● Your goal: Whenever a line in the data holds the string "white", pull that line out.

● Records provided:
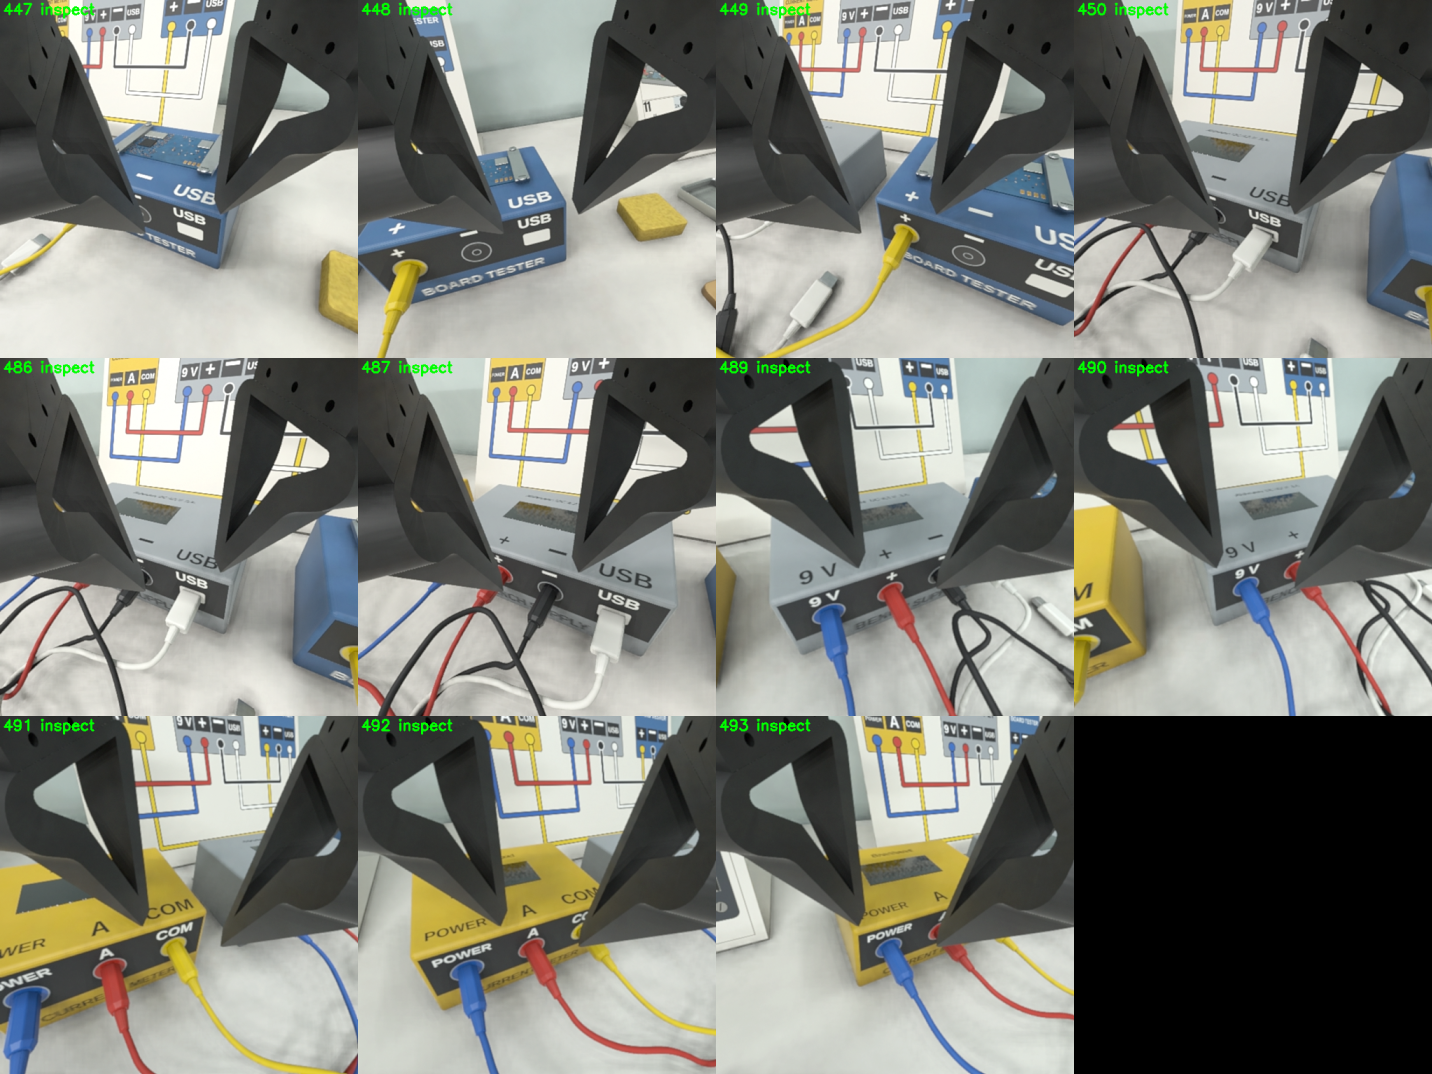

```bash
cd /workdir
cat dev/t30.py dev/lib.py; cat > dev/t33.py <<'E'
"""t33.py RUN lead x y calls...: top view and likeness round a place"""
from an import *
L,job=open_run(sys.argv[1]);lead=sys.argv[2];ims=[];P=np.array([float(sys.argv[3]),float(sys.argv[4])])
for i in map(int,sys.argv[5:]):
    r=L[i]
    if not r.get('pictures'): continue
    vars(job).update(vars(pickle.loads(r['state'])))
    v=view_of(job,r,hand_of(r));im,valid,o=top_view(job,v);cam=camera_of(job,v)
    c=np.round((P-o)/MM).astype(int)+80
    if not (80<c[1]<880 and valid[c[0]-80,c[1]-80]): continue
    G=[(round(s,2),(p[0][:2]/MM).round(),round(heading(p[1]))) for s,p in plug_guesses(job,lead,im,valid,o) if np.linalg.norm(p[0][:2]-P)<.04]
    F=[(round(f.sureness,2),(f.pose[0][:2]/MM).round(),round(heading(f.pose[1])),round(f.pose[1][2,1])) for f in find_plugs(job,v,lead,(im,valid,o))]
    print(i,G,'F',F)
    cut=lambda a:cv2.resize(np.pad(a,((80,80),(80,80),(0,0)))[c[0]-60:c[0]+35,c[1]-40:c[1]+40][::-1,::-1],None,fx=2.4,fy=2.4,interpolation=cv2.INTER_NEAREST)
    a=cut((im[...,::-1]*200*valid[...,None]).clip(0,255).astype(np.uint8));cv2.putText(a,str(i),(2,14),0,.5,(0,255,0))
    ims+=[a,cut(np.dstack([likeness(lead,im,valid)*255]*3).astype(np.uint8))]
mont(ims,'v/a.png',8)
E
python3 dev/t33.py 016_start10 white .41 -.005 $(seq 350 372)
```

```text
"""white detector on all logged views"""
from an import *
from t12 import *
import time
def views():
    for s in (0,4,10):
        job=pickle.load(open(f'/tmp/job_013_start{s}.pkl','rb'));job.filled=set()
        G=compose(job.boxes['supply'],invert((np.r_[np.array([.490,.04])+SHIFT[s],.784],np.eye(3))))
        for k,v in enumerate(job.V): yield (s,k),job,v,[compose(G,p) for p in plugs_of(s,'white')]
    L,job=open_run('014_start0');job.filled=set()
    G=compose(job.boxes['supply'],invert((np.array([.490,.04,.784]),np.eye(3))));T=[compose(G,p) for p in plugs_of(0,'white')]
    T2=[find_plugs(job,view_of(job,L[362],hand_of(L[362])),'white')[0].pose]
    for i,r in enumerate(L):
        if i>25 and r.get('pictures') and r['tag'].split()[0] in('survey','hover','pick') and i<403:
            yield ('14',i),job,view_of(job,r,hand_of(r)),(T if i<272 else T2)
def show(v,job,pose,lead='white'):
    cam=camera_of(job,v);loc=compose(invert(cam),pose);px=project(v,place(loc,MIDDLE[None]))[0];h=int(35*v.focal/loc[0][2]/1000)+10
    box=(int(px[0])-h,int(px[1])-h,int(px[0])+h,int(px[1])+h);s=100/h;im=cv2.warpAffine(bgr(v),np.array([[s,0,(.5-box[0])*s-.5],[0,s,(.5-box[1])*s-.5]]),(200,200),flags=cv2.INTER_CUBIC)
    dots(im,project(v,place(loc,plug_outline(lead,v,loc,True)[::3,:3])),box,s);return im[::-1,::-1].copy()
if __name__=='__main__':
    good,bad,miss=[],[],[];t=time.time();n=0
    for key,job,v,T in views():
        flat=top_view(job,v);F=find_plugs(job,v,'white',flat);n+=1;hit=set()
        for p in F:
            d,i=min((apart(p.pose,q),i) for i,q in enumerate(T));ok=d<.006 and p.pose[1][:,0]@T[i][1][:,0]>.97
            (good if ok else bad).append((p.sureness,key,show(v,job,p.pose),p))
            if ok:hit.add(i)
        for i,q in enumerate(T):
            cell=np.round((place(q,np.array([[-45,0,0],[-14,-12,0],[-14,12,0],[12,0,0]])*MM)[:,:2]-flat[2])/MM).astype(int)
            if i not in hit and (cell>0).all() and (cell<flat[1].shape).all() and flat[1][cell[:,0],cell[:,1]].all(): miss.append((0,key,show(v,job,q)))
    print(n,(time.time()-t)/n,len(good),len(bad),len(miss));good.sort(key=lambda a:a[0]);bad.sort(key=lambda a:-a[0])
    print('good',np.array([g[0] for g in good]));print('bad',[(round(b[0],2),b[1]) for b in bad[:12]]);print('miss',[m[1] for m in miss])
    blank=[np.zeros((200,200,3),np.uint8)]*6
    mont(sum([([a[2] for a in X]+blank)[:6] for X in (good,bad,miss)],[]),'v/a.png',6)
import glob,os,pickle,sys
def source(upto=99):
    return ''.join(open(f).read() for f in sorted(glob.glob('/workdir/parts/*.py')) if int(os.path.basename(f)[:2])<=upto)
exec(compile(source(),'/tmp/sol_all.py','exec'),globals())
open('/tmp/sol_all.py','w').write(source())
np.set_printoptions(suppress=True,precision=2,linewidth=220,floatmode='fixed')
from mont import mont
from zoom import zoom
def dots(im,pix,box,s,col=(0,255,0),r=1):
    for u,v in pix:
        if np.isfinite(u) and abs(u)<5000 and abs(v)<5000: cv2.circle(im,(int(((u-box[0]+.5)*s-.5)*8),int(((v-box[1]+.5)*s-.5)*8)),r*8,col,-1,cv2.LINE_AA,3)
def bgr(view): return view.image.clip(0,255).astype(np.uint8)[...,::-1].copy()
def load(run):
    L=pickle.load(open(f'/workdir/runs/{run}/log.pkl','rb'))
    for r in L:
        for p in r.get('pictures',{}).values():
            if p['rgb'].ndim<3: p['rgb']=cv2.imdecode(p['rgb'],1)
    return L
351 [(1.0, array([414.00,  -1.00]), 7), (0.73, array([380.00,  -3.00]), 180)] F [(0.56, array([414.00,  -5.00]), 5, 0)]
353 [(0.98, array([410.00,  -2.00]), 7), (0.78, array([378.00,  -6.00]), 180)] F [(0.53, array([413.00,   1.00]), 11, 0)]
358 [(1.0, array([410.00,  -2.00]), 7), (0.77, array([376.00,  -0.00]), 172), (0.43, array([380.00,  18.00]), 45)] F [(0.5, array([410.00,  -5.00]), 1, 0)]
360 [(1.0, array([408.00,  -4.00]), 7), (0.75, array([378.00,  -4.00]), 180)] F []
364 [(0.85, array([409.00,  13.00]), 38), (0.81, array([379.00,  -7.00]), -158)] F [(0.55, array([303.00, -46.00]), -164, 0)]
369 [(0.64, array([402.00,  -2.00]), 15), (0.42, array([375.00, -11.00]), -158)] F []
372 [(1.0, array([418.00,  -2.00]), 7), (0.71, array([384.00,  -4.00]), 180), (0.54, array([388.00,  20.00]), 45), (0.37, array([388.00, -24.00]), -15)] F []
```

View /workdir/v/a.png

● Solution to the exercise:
python3 dev/t33.py 016_start10 white .41 -.005 $(seq 350 372)
"""white detector on all logged views"""
        for k,v in enumerate(job.V): yield (s,k),job,v,[compose(G,p) for p in plugs_of(s,'white')]
    G=compose(job.boxes['supply'],invert((np.array([.490,.04,.784]),np.eye(3))));T=[compose(G,p) for p in plugs_of(0,'white')]
    T2=[find_plugs(job,view_of(job,L[362],hand_of(L[362])),'white')[0].pose]
def show(v,job,pose,lead='white'):
        flat=top_view(job,v);F=find_plugs(job,v,'white',flat);n+=1;hit=set()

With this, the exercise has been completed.